Fort de ces expériences, Mohamed Chetouani intègre, en 2017, le comité national préparatoire du quatrième plan Autisme. Il pilote désormais la mise en œuvre du Living & Learning Lab Neurodéveloppement (LiLLab) dédié à l’évaluation des dispositifs technologiques facilitant l’apprentissage, l’autonomie et l’inclusion scolaire et sociale des personnes autistes. Le LilLab regroupe des personnes souffrant de troubles du développement et leurs proches, des associations, des fondations, un centre médico-social pluridisciplinaire, mais aussi des chercheurs, des cliniciens, des enseignants et des entrepreneurs, des chercheurs en sciences de l’éducation, en psychologie, en robotique, etc. Une pluridisciplinarité que Mohamed Chetouani cultive aussi dans ses recherches en faisant appel au quotidien à des psychiatres, psychologues, linguistes, orthophonistes, pédagogues, spécialistes de l'interaction homme-machine, du traitement du signal, de l’intelligence artificielle, etc. « Dès que nous travaillons sur l'humain dans sa complexité, nous ne pouvons pas l'aborder simplement par une discipline, nous avons besoin de regards complémentaires », souligne le chercheur.

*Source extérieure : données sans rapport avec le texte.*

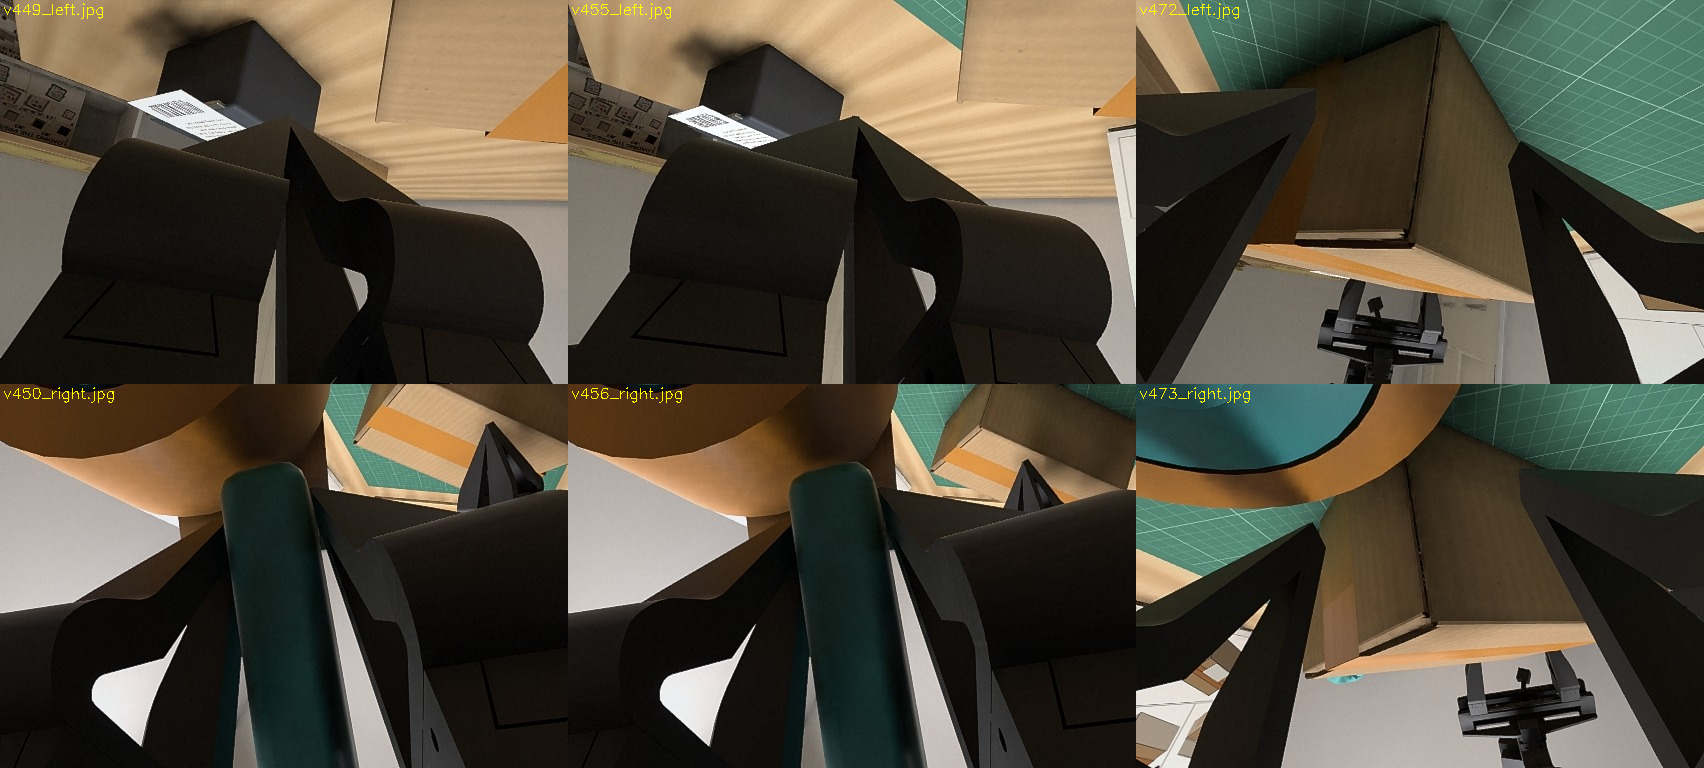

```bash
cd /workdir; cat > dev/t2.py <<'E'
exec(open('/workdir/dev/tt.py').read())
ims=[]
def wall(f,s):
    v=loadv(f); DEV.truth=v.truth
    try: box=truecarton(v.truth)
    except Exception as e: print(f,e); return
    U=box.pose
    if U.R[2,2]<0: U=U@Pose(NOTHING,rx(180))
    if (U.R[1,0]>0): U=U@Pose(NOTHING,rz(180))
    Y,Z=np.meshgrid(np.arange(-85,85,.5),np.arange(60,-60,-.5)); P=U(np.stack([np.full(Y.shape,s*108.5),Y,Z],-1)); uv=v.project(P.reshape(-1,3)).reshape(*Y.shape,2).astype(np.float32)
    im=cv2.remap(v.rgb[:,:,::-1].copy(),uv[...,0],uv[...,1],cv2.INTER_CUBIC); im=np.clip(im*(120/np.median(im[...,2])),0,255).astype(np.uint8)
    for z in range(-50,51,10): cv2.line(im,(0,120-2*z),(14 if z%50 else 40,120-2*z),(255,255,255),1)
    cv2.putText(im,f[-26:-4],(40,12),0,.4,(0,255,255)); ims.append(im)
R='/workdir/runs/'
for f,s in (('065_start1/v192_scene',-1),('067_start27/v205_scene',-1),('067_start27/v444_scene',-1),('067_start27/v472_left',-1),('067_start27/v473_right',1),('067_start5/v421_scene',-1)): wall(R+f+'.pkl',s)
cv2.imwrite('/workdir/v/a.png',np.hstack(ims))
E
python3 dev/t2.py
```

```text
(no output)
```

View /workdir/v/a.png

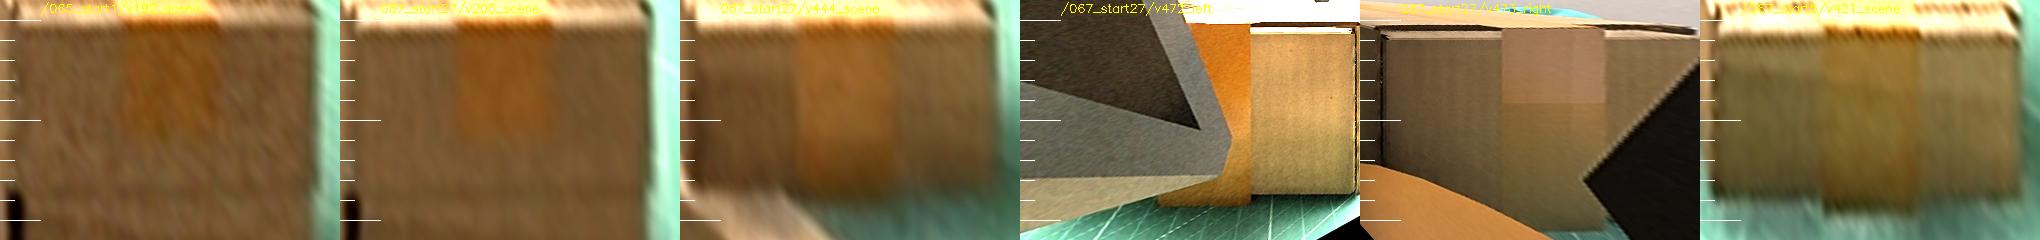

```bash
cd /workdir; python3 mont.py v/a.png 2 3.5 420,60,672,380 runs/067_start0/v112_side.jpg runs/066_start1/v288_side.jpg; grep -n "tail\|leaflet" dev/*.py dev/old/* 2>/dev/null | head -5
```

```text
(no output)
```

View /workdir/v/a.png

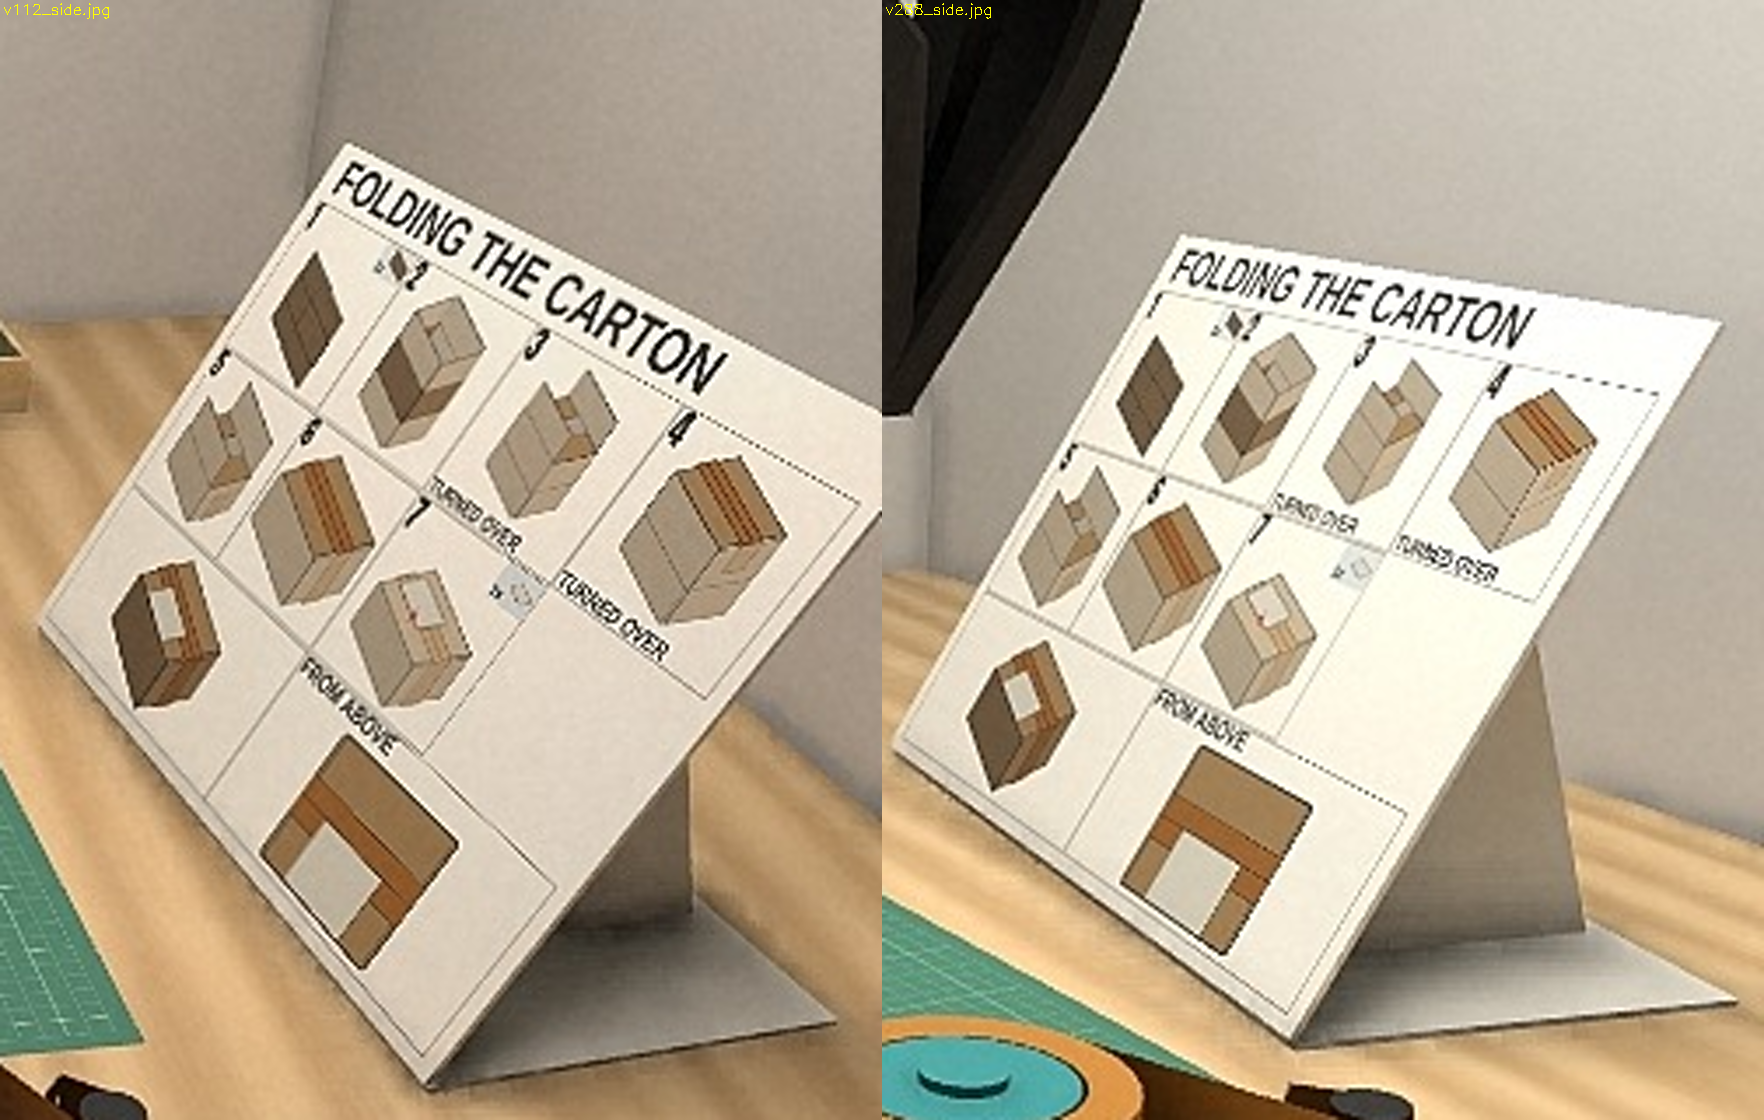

Et c’est cette même transversalité des points de vue qui nourrit le comité éthique de la recherche que Mohamed Chetouani a monté en 2019 à Sorbonne Université. « Plusieurs raisons m’ont amené à proposer ce comité : tout d’abord les questions autour du positionnement, dans mes recherches, du robot vis-à-vis de l’enfant, comme dispositif à contrôler plutôt que compagnon. Ensuite, la méthodologie et les protocoles que nous mettons en place avec les enfants (comment on interagit avec eux, comment on les accueille, on les informe, etc.). Enfin, la protection des données qui entre en jeu dans nos travaux. Toutes ces questions, nous les soumettions jusque-là à des comités d'éthique extérieurs lorsque nous devions faire évaluer nos projets. Il me paraissait essentiel qu’une grande université comme la nôtre se dote de son propre comité. » Un comité qui dès sa naissance a dû faire face, en raison de la pandémie, à des centaines de demandes d’évaluation : « Entre mars et juillet 2020, nous répondions 24H/24 à des milliers d'échanges. Nous avons fait en quelques mois, ce que nous aurions fait en temps normal en une année », se rappelle Mohamed Chetouani.
 
Passionné par ses recherches, Mohamed Chetouani l’avoue : il est de ceux qui ne tiennent pas en place. Le chercheur organise fin mars 2022 le premier salon interactif sur les nouvelles technologies numériques au service de l’accompagnement des personnes autistes qui réunira, à Saint Brieuc, associations, parents, professionnels du monde médico-social, chercheurs, développeurs, start-ups, etc. autour des dernières innovations du domaine.